Tuning the optical properties of molybdenum oxide using electric field: A theoretical and experimental study

Abstract

Molybdenum Oxide (MoO3) with van der Waals structure can lead to the exotic properties under the action of external physical perturbation. Here, a combined density functional theory and an experimental study were performed to analyze the response of MoO3 under electric field. The electric field with the strength varying from 0.05 V/Å to 0.23 V/Å was applied across the MoO3 cell which induced the splitting in the valence and conduction band and decreases the bandgap.
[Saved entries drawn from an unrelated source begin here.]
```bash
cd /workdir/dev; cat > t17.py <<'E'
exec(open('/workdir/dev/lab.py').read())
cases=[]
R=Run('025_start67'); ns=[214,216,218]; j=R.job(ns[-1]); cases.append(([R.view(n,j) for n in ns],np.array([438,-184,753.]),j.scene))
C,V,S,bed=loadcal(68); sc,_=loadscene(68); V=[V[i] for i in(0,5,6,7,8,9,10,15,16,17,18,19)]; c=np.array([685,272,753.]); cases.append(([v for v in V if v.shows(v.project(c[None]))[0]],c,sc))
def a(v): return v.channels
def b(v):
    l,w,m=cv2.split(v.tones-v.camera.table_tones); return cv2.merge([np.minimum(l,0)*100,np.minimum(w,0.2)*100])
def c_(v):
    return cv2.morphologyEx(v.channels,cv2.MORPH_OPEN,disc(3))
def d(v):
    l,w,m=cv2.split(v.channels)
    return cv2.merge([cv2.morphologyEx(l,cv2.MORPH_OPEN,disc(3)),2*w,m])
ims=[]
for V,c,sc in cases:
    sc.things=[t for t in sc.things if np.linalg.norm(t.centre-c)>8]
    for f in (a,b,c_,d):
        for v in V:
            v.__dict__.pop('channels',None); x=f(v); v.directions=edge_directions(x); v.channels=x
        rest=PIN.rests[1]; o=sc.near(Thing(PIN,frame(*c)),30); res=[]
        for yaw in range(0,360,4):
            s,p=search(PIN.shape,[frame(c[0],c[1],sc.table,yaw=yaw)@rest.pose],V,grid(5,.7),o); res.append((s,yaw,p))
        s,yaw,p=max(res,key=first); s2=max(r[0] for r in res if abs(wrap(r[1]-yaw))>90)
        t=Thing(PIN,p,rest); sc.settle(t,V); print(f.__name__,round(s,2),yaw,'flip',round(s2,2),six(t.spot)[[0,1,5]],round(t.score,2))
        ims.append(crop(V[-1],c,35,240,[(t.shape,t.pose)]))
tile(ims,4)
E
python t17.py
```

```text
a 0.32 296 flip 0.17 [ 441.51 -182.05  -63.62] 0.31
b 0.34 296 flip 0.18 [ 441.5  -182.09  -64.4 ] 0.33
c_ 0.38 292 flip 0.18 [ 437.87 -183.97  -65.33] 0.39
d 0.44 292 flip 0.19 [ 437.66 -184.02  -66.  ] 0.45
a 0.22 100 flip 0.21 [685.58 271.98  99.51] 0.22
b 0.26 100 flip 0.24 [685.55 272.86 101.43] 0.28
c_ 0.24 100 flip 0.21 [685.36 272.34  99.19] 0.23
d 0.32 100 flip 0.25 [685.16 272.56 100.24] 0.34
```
A critical electric field of 0.23 V/Å resulted a closing of the bandgap of MoO3 and led semiconductor to metal transition. The results of DFT regarding decrease in the bandgap of MoO3 were further supported experimentally. For this, MoO3 films were fabricated using thermal evaporation and their chemical and optical properties were analyzed using X-ray photoelectron spectroscopy and Electroreflectance (ER). To analyze the optical response, an ER analysis with external voltage varying from 10 to 50 volts was performed on Aluminum/MoO3/Aluminum heterostructure. The resultant ER spectra revealed three distinct critical points that correspond to the fundamental as well as defect related optical transitions involved in MoO3. The Third derivative functional form model applied on the ER spectra depicted a monotonical decrease in the critical points of MoO3 at lower voltage. At high voltage of about 80 volts, the existence of high built-in electric field results the delocalization in the electrons and hole wave function and gives rise to the Franz-Keldysh oscillations.